Un film incredibile. Incredibile che Juliette Binoche abbia accettato di partecipare a un film così brutto, con frequenti cadute nel ridicolo. Dialoghi di una noia mortale, come nella vita delle persone comuni. Se questo è cinema...

Perché Juliette, perché? Questa è la domanda che avrei voluto gridarle mentre assistevo a questo insulso film "d'autore" (nell'accezione peggiore) girato in maniera approssimativa e scritto peggio.

Perché un'attrice dal passato glorioso e dal presente ancora radioso abbia accettato di nobilitare un filmetto per signore afflitte dalle caldane di mezza età resta uno dei tanti misteri di certo cinema borghese e di oscuri meccanismi produttivi. 

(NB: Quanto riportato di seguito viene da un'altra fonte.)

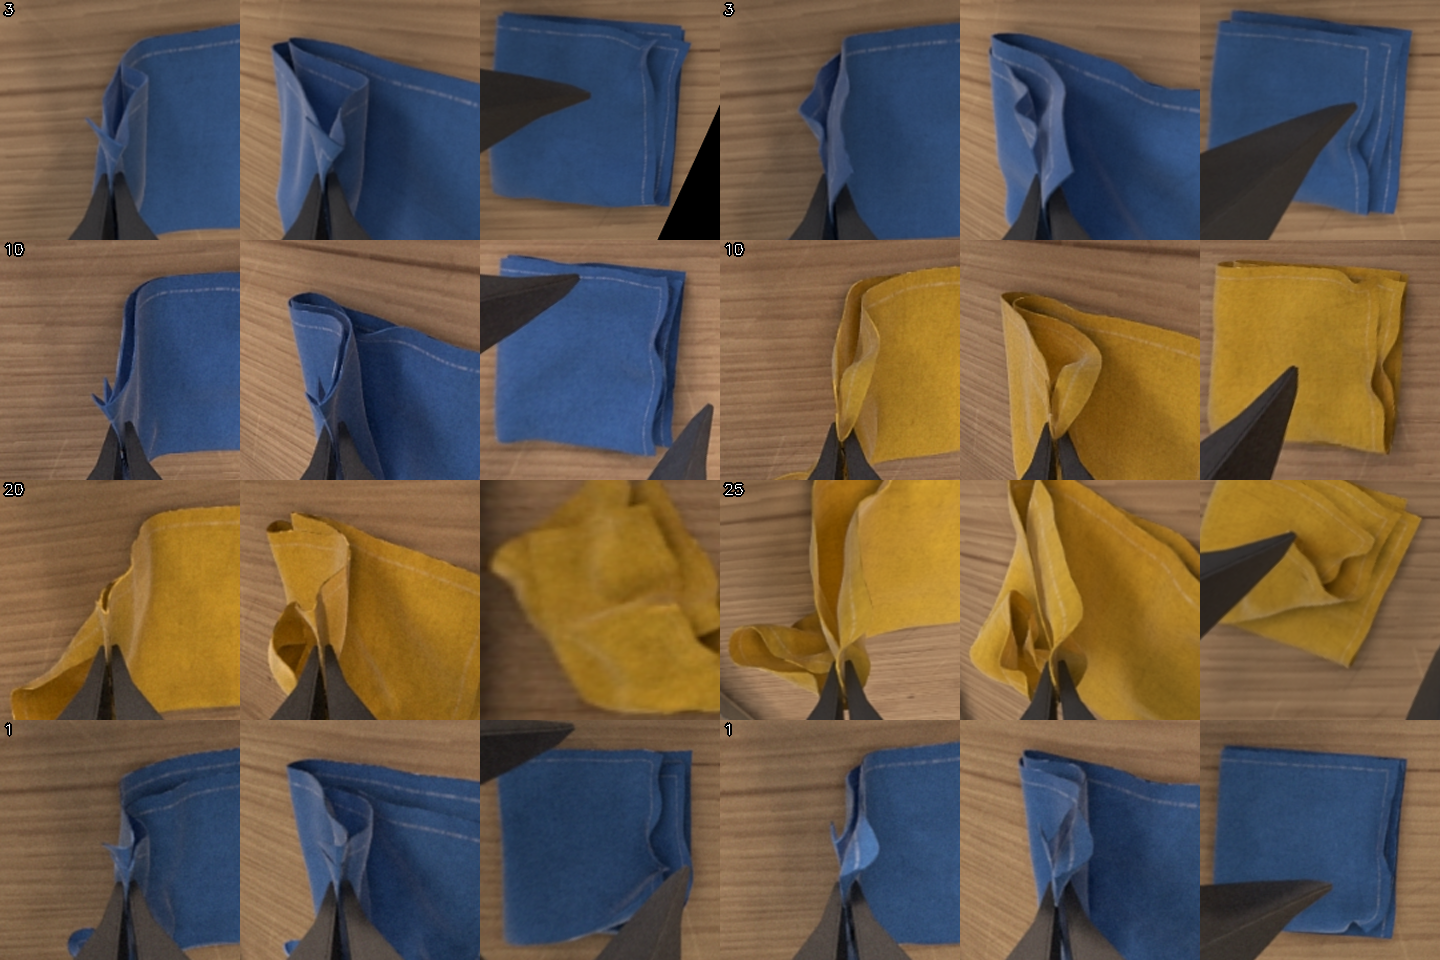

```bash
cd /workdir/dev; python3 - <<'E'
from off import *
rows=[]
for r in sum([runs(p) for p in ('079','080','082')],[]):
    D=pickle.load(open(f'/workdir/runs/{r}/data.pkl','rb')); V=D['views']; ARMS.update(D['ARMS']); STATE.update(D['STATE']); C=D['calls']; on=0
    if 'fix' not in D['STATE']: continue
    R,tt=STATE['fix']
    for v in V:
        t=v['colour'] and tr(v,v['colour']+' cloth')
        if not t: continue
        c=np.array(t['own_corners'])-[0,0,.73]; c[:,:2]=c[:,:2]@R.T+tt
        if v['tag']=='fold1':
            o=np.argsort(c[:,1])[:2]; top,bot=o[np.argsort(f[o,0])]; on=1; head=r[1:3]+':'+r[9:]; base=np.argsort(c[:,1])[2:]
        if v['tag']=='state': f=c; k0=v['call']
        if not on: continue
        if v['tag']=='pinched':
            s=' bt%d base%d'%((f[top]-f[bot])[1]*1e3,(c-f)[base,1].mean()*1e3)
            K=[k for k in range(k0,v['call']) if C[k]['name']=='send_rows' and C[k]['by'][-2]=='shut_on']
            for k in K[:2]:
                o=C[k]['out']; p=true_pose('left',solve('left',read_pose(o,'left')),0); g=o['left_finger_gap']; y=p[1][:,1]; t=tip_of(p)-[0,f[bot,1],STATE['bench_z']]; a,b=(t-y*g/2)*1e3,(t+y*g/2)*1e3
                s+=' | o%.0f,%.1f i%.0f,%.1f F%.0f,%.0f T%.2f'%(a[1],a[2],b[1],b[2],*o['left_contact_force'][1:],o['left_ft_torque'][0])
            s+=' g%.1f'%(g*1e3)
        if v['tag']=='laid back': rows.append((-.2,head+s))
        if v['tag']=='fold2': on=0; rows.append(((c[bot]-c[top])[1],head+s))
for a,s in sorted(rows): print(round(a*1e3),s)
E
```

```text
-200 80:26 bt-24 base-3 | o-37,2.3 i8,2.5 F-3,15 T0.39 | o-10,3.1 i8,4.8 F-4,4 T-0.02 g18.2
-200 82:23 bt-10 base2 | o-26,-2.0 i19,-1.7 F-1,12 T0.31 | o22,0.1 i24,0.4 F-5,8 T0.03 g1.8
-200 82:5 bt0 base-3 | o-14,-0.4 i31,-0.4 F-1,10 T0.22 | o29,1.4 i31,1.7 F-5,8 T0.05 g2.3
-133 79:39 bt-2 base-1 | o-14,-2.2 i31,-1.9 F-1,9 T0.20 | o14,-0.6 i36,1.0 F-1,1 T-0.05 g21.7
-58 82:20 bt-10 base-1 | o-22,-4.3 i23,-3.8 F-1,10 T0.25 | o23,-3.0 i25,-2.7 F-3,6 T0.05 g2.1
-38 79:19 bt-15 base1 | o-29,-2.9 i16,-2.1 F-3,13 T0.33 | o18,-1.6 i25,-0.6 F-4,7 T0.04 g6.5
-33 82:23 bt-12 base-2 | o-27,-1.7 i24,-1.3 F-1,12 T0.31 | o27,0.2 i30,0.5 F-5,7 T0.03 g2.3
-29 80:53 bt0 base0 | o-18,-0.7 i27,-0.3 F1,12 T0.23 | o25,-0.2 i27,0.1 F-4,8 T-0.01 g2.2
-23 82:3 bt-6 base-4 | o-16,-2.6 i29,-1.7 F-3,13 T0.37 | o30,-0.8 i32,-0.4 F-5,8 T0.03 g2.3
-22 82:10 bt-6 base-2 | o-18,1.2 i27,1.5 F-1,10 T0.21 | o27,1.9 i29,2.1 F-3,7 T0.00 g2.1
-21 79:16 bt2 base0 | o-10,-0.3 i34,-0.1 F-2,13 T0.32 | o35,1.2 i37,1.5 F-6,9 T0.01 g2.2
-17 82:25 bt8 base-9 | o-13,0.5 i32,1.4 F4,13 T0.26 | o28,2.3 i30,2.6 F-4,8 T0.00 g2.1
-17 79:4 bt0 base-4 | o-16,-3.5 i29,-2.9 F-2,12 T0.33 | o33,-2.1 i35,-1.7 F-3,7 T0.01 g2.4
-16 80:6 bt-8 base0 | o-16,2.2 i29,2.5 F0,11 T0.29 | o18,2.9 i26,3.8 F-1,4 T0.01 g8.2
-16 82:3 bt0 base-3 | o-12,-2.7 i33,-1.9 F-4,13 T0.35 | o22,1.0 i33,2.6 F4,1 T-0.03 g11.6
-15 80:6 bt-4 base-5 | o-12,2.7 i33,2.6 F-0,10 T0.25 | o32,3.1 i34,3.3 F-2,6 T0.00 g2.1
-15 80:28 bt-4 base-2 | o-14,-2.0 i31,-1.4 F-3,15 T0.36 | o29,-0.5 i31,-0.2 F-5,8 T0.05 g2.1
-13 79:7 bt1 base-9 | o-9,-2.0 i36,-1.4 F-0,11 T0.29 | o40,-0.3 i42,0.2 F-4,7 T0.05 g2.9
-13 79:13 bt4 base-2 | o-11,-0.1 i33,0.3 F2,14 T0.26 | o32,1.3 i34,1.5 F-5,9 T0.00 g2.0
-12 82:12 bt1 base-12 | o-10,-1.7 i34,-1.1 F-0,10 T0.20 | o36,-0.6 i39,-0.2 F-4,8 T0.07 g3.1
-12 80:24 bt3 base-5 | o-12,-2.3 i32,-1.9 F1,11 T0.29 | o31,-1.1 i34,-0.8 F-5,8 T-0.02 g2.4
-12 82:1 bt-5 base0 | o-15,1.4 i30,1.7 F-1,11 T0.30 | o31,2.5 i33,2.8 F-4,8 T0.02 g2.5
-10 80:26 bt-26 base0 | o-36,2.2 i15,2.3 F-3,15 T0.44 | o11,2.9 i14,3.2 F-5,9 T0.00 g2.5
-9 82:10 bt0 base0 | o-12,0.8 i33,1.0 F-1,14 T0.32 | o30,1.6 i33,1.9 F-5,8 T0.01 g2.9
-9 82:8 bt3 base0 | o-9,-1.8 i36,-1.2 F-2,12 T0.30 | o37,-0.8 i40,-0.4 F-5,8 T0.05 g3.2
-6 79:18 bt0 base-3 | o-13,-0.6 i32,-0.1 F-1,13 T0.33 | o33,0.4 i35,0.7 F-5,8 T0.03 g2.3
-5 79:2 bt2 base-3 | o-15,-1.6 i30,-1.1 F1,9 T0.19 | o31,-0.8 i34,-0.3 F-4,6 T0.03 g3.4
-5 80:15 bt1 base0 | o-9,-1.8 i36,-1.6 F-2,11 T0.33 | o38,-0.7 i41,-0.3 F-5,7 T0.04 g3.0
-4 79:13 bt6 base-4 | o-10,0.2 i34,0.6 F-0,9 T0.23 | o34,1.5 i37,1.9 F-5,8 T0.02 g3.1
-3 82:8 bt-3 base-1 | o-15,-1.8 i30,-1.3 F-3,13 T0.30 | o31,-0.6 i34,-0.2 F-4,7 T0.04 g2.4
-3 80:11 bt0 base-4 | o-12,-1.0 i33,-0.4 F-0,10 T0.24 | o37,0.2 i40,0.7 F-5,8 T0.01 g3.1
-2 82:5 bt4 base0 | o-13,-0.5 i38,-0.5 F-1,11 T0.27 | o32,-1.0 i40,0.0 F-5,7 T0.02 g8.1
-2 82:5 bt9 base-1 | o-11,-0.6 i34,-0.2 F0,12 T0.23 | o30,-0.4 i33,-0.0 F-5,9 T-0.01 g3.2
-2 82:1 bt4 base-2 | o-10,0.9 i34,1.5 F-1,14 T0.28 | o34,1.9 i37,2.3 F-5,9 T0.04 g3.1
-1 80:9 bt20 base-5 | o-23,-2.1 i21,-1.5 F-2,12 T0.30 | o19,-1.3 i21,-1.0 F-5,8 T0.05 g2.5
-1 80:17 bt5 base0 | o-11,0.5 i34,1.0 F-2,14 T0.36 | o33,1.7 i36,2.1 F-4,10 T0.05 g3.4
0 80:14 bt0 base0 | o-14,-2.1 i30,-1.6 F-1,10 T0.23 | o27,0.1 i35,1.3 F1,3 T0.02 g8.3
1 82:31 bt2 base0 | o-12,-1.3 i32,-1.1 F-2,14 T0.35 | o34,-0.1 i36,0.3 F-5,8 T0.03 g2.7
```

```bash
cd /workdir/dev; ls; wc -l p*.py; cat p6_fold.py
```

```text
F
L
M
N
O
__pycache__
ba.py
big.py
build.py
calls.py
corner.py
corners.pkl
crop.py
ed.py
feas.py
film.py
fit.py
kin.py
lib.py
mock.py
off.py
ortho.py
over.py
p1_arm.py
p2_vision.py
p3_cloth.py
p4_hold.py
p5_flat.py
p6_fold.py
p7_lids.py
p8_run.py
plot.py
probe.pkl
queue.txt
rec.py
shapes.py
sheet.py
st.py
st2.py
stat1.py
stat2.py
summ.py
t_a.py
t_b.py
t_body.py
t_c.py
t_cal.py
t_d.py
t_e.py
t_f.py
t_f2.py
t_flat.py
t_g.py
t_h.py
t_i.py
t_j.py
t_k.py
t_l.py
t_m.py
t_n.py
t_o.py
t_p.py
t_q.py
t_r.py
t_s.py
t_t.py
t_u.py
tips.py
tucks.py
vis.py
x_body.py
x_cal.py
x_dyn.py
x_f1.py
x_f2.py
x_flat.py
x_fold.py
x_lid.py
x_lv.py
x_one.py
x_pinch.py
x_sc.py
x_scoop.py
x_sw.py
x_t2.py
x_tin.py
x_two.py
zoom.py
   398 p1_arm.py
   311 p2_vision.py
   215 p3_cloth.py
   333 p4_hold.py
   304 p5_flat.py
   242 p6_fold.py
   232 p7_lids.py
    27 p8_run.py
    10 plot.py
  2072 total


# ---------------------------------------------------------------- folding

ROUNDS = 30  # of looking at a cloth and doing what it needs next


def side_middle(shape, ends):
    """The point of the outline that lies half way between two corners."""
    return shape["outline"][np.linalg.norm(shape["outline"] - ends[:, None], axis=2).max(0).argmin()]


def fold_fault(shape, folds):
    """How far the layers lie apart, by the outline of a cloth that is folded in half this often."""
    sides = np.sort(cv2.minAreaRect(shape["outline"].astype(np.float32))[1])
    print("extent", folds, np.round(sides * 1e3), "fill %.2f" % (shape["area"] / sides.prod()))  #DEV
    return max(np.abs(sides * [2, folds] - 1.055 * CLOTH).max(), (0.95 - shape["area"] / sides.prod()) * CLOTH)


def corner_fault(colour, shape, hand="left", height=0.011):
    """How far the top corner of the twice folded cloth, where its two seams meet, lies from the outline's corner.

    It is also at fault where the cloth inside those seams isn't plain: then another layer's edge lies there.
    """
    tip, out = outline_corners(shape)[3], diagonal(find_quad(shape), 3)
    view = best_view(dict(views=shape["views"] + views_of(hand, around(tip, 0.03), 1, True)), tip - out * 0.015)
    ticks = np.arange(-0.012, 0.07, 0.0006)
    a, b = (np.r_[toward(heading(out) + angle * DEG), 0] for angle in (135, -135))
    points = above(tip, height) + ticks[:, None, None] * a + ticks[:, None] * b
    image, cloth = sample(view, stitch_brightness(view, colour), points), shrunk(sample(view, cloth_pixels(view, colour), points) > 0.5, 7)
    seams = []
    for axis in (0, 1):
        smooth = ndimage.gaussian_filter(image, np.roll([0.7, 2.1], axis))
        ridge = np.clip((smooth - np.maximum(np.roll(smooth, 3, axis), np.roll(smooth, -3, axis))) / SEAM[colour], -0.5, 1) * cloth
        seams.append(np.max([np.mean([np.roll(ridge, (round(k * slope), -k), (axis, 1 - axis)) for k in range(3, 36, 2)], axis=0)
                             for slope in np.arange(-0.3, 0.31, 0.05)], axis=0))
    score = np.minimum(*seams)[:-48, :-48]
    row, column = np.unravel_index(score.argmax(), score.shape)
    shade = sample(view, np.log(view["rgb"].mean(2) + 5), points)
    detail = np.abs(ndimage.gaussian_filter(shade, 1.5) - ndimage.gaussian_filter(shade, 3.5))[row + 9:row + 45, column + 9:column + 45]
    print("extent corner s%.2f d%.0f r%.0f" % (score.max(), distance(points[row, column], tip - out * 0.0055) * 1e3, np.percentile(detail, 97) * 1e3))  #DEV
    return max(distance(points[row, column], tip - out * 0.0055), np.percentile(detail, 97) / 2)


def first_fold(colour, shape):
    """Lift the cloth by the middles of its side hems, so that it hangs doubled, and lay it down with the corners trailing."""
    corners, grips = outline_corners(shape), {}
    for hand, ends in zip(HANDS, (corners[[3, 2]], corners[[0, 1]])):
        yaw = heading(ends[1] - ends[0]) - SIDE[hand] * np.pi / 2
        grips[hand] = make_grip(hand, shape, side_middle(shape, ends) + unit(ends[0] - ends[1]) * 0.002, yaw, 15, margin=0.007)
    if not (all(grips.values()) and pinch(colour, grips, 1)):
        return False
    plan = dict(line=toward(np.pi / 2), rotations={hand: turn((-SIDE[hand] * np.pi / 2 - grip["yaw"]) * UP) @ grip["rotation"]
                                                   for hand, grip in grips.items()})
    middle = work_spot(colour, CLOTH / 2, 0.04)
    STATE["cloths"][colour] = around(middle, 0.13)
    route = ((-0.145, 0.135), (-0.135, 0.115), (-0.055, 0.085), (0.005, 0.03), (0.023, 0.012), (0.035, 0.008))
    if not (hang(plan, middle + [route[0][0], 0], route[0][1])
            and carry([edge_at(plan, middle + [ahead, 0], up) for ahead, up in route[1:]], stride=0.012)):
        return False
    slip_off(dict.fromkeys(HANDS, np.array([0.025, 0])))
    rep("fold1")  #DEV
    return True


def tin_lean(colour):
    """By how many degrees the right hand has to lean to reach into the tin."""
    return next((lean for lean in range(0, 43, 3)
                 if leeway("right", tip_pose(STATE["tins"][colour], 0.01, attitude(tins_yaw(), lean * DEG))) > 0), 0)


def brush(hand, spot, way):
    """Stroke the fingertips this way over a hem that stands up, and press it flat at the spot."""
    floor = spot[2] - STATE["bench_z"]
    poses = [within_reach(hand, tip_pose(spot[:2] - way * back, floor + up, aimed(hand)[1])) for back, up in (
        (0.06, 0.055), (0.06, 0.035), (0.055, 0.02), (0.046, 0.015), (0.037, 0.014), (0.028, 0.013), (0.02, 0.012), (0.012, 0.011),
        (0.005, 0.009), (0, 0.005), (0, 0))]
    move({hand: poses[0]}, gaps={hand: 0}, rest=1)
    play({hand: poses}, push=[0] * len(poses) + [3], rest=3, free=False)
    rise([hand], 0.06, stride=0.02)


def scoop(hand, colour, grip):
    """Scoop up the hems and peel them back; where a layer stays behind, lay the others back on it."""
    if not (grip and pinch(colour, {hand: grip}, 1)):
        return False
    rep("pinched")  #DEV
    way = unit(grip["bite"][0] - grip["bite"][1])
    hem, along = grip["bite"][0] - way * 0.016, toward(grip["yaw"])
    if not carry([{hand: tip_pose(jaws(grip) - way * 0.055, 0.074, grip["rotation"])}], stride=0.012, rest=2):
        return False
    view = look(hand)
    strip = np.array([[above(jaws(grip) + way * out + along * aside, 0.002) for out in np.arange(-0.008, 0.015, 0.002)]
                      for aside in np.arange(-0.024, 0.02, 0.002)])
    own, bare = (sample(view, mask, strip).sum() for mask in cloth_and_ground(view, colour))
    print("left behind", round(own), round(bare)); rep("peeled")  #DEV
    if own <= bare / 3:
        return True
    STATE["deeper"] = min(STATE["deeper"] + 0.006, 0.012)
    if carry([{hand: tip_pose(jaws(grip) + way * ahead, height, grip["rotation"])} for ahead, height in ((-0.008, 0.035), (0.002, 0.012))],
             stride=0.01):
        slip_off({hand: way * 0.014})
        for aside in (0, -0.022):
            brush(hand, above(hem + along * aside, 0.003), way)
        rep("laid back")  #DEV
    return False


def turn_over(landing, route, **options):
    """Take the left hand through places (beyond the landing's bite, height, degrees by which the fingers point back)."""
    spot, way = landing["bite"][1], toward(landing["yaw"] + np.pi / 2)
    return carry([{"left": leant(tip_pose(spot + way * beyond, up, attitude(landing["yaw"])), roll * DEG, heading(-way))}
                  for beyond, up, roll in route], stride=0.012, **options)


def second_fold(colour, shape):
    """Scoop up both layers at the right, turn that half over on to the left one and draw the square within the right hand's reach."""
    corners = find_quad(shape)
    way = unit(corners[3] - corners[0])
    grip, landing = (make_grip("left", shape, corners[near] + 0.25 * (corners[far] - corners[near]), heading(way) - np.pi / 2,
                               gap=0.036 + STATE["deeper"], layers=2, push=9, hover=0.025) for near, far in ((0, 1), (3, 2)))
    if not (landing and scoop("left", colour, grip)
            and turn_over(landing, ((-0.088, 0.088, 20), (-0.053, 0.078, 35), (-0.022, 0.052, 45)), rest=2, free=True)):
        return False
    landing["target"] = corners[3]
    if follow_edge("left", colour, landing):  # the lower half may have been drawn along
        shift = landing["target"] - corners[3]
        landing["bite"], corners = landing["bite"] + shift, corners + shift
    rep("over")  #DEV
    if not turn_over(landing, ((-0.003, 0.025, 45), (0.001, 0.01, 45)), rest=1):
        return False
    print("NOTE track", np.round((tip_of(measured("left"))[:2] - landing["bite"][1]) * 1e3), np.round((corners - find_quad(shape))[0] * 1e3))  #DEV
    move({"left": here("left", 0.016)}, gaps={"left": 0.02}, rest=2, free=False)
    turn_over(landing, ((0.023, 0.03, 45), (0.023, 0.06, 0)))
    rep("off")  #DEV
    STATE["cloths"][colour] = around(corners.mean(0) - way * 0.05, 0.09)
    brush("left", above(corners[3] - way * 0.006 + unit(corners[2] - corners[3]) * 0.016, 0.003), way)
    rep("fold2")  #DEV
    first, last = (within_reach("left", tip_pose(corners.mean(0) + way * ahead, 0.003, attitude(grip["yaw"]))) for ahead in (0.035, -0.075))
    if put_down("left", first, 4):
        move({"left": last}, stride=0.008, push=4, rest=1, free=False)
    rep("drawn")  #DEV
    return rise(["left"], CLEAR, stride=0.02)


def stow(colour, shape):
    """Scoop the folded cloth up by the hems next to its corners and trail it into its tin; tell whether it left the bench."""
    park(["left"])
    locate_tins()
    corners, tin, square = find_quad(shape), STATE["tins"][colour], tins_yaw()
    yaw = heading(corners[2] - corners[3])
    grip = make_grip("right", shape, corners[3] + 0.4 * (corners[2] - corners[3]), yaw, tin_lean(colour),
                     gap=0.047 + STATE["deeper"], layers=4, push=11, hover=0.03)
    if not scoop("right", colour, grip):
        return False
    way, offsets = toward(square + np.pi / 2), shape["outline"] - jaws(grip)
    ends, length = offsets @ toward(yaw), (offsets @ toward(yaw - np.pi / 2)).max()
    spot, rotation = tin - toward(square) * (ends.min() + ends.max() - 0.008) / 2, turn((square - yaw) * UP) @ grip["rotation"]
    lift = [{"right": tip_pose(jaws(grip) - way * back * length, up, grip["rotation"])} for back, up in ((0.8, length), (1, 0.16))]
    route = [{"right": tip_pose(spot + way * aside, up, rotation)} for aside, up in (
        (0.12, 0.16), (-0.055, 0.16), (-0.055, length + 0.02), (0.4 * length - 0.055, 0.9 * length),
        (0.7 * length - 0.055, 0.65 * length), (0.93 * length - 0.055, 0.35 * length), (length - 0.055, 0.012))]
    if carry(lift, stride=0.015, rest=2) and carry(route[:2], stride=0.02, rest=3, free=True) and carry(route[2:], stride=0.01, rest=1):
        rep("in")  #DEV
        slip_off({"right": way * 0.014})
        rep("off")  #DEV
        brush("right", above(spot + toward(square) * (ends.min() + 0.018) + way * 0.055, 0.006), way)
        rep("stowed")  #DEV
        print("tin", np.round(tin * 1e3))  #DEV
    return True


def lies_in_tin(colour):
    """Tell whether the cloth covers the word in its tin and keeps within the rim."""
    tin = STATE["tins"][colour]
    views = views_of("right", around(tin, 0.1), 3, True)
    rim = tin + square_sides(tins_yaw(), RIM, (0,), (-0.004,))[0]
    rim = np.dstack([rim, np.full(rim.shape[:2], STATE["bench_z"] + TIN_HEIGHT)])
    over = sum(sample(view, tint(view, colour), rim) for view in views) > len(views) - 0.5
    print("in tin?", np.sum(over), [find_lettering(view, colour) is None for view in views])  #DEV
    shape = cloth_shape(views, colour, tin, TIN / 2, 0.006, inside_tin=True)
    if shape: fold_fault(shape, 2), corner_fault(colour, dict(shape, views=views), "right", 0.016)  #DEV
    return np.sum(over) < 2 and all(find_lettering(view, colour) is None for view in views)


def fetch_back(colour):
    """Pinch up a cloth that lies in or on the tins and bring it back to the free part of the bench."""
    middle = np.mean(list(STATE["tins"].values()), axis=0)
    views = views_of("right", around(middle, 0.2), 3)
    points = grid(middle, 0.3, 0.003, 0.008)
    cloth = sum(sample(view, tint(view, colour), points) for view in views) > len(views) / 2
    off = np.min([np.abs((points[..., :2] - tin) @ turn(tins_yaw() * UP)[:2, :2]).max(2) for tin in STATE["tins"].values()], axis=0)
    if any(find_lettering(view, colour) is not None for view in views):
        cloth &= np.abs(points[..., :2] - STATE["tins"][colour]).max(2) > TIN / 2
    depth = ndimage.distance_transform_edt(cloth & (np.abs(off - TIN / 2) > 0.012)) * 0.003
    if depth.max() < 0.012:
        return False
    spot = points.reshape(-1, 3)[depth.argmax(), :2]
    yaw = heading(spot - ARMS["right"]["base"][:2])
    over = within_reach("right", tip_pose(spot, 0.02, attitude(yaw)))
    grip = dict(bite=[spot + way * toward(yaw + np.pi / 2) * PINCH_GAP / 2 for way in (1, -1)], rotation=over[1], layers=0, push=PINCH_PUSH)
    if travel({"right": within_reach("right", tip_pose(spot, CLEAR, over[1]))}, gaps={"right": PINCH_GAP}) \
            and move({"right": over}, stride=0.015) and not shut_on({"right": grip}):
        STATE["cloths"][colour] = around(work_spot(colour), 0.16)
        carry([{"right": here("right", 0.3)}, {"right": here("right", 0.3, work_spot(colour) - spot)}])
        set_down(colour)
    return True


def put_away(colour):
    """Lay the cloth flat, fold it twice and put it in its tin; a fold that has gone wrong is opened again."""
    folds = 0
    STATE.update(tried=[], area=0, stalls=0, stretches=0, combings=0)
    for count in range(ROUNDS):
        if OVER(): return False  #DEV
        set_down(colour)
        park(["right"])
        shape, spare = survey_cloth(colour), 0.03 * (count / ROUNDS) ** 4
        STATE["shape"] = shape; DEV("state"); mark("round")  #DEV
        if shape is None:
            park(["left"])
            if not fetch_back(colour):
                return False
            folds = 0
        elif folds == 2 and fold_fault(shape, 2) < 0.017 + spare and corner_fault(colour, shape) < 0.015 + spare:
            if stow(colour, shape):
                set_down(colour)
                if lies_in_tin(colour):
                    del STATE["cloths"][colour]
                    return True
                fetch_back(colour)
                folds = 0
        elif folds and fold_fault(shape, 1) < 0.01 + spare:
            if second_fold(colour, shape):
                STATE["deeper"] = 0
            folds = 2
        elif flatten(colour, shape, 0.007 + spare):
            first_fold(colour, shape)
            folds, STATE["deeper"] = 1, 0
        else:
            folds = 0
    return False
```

Certo, lo sguardo amorevole del direttore della fotografia (parlare di regia, in un film dove a latitare è proprio la mise en scène, sarebbe improprio) esalta la bellezza ancora travolgente della Binoche, il suo sguardo che può far innamorare ogni uomo, il corpo sempre desiderabile nonostante gli anni e diventa l'unico motivo d'interesse del film, costringendoci così a seguire le vicende della sventurata protagonista in una storia sventurata. 

Ah Juliette, perché? Costretta per tre quarti di film in una mise da battona di provincia, minigonna e stivaloni alla Pretty Woman alla disperata ricerca dell'amore, che sembra essere l'unico obiettivo della sua vita. 

Il destino però (o una pessima sceneggiatura) le mette accanto una teoria di uomini più o meno spregevoli, verso i quali la bellissima Juliette si prostra e si umilia elemosinando sesso e amore. Ma davvero? 

Ci si domanda allora cosa sarebbe questa operina senile e forse autobiografica della regista Claire Denise se non fosse illuminata dalla presenza della Binoche, se al suo posto ci fosse stata una donna davvero ordinaria come forse la storia lasciava supporre. 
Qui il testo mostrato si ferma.